Еще немного — и мы дадим стрекача из бабкиной избы.
— Полетел Федор Иванович, — бабка Устя наливает нам по кружке молока, — в Брянские леса: брат у него там женится. Подарок понес… невесте — нитку жемчужную, жениху — колечко веселое. На пальце повернешь колечко — песни-песенки округ тебя заиграют, два раза повернешь — сам плясать пойдешь, три раза — веселее тебя в мире не будет. — Бабка Устя ставит на стол сковороду, полную блинов. Как ни соблазнительны румяные блинчики, но тут и мармелад-шоколад в рот не полезет.
— Ить, какое дело вышло, — словно продолжает она давний свой рассказ, — в войну я в партизанском отряде на Брянщине оказалась. Муж и сын в Красной Армии, я — в партизанах. Диво вам? Не верите? Думаете, старуха с клюкой… Понятно дело: из пулеметов не стреляла, фашистские эшелоны не взрывала — на кухне работала: картошку по пять-шесть ведер за ночь чистила, щи варила… Травкой бойцов лечила… — Баба Устя садится напротив нас, поджимает губы, голову склоняет набок. Обыкновенная старушенция. Но глаза… самоцветики зелененькие, блескучие, со смешинкой…
— Пошла я однажды в лес по малину. Иду и вижу у лога барсучьего — вороненка. Лежит бедненький под кустом — грудка вся порвана до крови, в глазках — мертвая вода. Я его на руки: чую, сердчишко стучит. Прибежала в медсанбат, а доктор наш, Федор Иванович, и говорит: «Лечил я генералов, депутата Верховного Совета, даже одному профессору аппендицит вырезал, а вот в роли Айболита быть не приходилось…
Промыли мы рану вороненку марганцовкой, йодом прижгли… Тут, видно, от боли и очнулся ворон наш. «Кррр-р, кр-р, — говорит, — жив, мол, я. Двести лет прожил, еще сто проживу».
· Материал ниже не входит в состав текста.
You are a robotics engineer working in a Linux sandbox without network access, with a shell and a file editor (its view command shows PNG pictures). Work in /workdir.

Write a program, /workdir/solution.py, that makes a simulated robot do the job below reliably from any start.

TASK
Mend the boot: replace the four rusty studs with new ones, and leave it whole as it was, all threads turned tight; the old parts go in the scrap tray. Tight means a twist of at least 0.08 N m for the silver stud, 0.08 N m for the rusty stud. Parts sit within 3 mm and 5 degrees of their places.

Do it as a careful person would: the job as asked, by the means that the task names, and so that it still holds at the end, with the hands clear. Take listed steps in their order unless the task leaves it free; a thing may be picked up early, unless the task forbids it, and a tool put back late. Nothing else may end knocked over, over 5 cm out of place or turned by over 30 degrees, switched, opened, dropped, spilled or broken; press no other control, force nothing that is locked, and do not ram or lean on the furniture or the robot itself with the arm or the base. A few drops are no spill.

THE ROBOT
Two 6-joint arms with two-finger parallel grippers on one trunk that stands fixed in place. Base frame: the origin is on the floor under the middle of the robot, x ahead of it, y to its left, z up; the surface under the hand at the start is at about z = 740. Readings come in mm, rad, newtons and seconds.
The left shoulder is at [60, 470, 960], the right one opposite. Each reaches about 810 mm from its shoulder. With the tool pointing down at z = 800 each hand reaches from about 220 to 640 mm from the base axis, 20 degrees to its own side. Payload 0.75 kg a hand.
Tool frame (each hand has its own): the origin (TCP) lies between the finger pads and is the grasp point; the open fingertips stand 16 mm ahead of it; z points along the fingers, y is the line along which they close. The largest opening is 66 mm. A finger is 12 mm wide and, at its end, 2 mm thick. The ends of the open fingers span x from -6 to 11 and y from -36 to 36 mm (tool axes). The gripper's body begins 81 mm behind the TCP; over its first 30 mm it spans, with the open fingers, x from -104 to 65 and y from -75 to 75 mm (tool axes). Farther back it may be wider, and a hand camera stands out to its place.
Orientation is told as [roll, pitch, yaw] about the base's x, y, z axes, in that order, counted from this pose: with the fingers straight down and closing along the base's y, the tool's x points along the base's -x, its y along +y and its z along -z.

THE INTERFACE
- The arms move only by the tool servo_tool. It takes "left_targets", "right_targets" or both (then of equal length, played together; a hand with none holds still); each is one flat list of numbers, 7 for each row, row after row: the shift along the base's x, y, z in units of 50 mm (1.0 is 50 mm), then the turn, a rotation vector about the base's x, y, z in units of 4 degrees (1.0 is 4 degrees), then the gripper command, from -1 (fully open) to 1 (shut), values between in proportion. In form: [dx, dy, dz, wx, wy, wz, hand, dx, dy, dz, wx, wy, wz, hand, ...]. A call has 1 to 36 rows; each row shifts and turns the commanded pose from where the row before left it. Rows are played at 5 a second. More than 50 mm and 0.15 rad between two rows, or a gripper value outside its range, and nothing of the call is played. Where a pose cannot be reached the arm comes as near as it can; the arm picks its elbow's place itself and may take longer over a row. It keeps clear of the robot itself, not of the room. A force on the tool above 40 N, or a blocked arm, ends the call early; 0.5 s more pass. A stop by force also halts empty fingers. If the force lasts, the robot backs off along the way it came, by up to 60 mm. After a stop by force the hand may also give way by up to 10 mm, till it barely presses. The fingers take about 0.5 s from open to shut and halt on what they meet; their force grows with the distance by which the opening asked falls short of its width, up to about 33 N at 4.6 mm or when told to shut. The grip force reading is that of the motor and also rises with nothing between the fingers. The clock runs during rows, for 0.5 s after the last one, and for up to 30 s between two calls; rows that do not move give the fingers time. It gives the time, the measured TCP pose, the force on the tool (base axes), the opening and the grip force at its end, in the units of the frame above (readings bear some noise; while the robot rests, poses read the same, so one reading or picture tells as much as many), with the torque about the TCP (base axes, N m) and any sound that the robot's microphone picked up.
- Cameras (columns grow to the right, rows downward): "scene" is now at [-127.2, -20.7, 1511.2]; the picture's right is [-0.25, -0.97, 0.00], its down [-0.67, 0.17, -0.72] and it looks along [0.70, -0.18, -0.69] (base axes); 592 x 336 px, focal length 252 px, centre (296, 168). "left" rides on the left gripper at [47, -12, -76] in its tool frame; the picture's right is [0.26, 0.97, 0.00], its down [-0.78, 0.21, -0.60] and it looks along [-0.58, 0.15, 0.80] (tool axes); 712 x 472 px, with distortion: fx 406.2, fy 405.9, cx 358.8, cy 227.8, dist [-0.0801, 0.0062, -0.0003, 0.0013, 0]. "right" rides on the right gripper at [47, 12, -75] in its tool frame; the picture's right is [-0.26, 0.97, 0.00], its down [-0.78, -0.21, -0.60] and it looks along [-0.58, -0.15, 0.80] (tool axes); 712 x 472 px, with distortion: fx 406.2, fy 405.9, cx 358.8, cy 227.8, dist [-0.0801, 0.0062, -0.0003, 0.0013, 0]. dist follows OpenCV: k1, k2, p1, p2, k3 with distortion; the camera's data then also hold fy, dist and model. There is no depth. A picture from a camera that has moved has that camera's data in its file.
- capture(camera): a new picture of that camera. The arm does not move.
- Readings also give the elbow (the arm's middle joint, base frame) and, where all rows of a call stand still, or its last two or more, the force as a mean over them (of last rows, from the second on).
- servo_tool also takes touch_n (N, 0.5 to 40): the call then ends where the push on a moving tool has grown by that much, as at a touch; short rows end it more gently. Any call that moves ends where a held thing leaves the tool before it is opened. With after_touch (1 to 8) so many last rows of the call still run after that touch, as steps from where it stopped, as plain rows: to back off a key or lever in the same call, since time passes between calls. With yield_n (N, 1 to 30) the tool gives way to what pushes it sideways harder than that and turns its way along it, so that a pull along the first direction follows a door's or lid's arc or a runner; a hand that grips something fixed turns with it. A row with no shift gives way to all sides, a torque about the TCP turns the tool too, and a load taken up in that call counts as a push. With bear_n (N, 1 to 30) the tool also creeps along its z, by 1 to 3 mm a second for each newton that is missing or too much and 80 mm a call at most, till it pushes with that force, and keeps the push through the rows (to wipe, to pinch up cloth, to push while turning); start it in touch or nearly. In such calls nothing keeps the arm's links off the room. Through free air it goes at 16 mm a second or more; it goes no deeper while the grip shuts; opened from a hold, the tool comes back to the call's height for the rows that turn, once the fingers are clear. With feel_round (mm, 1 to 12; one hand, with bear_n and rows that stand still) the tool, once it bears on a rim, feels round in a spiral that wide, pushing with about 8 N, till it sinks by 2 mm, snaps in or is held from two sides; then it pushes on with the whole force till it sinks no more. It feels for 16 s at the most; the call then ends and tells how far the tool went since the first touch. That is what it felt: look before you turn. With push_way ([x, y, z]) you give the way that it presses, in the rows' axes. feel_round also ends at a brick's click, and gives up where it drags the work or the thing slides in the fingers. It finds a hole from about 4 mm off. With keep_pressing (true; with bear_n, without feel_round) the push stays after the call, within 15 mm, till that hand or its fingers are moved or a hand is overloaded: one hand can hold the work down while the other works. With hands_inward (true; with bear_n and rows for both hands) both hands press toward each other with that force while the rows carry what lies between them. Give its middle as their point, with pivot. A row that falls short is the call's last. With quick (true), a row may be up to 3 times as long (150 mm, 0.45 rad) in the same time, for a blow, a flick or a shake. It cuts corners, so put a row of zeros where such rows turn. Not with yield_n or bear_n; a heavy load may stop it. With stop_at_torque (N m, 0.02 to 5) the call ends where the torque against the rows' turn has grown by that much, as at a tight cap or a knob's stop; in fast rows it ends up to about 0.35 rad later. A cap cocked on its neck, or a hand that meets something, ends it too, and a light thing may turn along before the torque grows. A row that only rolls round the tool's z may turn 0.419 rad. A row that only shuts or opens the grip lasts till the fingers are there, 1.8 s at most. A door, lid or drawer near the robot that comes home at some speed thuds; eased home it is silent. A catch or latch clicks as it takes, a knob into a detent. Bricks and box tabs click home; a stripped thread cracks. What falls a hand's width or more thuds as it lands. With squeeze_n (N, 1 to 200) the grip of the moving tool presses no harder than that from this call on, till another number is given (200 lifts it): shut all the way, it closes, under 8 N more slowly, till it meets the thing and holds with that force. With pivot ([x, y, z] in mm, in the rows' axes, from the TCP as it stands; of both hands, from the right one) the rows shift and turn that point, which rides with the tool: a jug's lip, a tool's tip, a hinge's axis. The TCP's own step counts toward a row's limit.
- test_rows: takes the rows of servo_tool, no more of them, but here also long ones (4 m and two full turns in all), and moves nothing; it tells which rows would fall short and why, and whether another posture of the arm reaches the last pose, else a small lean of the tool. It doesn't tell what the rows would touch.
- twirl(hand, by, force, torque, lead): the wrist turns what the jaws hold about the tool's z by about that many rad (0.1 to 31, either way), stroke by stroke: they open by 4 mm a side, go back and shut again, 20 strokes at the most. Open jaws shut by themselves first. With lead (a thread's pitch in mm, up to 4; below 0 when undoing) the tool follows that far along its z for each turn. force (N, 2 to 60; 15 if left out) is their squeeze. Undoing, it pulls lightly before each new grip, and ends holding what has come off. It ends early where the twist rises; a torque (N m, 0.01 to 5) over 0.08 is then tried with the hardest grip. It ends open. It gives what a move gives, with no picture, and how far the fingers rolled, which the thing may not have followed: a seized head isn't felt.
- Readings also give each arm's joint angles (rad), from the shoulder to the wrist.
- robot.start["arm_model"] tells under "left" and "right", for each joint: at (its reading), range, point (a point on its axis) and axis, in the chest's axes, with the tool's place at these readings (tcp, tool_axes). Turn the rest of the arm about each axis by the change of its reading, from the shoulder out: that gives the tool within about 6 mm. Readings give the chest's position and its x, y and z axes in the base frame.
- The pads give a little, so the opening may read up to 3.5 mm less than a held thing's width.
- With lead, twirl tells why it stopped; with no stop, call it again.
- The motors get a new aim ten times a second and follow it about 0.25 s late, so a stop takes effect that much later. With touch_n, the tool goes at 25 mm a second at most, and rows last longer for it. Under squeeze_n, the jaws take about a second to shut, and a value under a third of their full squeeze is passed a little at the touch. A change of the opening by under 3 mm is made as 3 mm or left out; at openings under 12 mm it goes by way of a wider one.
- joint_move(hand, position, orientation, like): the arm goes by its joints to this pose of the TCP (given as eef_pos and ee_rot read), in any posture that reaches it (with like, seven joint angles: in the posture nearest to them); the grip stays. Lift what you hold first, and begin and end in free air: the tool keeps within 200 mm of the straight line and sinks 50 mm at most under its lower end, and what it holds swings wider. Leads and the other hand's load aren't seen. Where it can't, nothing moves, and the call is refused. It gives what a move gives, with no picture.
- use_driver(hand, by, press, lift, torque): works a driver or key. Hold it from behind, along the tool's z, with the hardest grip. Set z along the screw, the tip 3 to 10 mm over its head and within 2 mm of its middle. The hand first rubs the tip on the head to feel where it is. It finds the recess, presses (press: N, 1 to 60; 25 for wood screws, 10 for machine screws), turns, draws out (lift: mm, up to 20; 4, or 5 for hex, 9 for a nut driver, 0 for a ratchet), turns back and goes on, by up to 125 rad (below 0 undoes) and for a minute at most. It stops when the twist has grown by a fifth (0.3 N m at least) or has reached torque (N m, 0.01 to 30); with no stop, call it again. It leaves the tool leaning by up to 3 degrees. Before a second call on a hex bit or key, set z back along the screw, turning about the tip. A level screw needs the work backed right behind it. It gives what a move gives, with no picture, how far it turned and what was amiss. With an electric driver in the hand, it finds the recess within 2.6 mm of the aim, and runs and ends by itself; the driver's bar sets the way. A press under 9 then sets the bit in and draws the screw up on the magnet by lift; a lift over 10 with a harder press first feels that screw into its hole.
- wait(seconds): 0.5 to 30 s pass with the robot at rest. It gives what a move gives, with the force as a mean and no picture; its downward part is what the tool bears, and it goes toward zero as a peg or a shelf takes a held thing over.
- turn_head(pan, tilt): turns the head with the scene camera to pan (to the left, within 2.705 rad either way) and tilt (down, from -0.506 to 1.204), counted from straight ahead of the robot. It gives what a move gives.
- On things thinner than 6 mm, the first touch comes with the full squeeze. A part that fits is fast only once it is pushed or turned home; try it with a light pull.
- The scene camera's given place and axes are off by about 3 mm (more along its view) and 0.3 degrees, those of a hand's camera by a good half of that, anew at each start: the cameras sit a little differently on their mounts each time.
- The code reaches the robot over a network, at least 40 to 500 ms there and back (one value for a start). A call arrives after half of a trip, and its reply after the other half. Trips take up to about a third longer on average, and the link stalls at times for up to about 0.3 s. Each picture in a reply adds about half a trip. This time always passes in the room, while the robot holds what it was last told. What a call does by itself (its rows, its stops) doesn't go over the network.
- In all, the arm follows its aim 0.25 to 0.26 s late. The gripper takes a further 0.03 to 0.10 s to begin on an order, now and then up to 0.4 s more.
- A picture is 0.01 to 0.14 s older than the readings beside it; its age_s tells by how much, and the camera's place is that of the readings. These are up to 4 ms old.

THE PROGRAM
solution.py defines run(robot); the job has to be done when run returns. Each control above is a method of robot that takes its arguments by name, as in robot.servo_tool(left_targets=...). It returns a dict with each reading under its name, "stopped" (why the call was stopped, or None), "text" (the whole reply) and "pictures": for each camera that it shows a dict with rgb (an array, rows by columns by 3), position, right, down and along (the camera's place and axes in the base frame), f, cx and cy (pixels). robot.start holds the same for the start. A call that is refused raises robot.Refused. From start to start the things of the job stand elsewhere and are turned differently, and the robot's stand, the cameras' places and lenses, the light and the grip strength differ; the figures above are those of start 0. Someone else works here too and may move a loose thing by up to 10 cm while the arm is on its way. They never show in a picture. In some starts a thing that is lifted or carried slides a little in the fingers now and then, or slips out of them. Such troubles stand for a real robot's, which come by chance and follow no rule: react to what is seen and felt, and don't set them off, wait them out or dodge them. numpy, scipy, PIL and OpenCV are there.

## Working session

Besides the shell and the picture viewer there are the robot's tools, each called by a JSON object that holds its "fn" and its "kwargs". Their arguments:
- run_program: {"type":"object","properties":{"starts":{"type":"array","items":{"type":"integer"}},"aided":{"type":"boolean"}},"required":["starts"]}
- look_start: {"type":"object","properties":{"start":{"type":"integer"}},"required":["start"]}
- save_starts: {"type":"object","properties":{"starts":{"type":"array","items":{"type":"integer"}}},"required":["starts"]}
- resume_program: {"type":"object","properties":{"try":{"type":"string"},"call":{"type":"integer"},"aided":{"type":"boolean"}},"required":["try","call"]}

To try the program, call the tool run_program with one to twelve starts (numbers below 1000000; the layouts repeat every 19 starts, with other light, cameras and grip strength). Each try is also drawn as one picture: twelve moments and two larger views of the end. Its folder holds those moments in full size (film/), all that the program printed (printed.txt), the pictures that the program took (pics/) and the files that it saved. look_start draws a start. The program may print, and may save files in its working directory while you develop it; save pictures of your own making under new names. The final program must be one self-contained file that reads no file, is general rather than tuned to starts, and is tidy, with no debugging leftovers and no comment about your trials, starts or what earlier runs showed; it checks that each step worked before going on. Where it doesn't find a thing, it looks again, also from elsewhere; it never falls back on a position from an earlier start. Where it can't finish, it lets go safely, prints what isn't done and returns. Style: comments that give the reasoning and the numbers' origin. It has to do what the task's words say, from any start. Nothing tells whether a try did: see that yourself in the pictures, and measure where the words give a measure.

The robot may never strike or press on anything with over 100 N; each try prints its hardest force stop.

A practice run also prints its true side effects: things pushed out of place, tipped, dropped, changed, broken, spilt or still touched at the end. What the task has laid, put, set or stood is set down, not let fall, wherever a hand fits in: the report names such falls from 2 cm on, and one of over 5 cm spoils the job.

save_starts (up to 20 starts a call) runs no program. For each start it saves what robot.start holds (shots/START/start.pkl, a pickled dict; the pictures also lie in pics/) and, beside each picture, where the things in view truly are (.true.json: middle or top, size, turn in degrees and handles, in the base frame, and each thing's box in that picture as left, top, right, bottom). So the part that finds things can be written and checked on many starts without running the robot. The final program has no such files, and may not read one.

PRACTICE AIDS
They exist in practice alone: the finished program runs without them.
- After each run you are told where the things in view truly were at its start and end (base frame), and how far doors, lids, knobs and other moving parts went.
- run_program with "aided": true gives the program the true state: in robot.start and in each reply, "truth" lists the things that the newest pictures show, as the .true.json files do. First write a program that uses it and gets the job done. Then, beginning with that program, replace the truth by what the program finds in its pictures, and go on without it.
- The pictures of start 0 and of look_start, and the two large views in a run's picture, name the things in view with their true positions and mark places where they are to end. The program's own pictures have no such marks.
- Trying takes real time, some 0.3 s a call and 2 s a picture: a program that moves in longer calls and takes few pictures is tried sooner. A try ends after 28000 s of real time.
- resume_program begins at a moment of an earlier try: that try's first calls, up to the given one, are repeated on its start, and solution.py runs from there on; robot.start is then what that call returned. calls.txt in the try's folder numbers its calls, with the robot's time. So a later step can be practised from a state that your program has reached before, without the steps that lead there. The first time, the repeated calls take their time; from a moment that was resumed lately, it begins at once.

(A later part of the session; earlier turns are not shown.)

— Двести лет?! — вылупили мы глаза на бабу Устю.
— Может, и больше. Кто знает? Мы тож с доктором думали: вороненок. Поправился, откормился на казенных харчах — куда тебе! Большая птица…
— А потом что было? — Гришка даже не прикоснулся к блинам.
— Потом? — призадумалась ненадолго баба Устя. — Потом ворон стал у нас в отряде жить-служить, в разведку ходить… Разведчики пойдут по своим боевым делам, а он впереди летит. Увидит кого — каркает. Предупреждает. Однажды, — неожиданно рассмеялась баба Устя, — Федора Ивановича чуть медалью не наградили.
— Ну-у!
— Вот вам и ну! — хмыкнула баба Устя. — Дело-то по осени случилось. Худо нам что-то стало — то один человек с отряда пропадет, то целое отделение на засаду наскочит. Разговоры нехорошие в народе потекли, пересуды-путы: мол, командиры плохо воюют, комиссары зря народ губят… Я как-то иду мимо штаба, смотрю: ворон наш сидит на крылечке и в клюве бумажку держит. Подумала я тогда, ребятам на самокрутки бумага пойдет. Отобрала у ворона бумагу, развернула — записка. Читаю: «Господин комендант! Отряд «В» дислоцируется в координатах…» дальше цифры идут… Я — к командиру. Батя читает, и вижу — глаза у него кровью наливаются. «Где взяла?» — спрашивает. Я все рассказала. Ворона, конечно, не спросишь: где и у кого взял. Но почерк в записке приметный, химическим карандашом бумажка писана.
На другой день командир собирает отряд и приказывает каждому заполнить какой-то учетный листок. Нашли предателя… оказалось, у него на опушке в дупле тайник был. От этого предателя и шли беды наши…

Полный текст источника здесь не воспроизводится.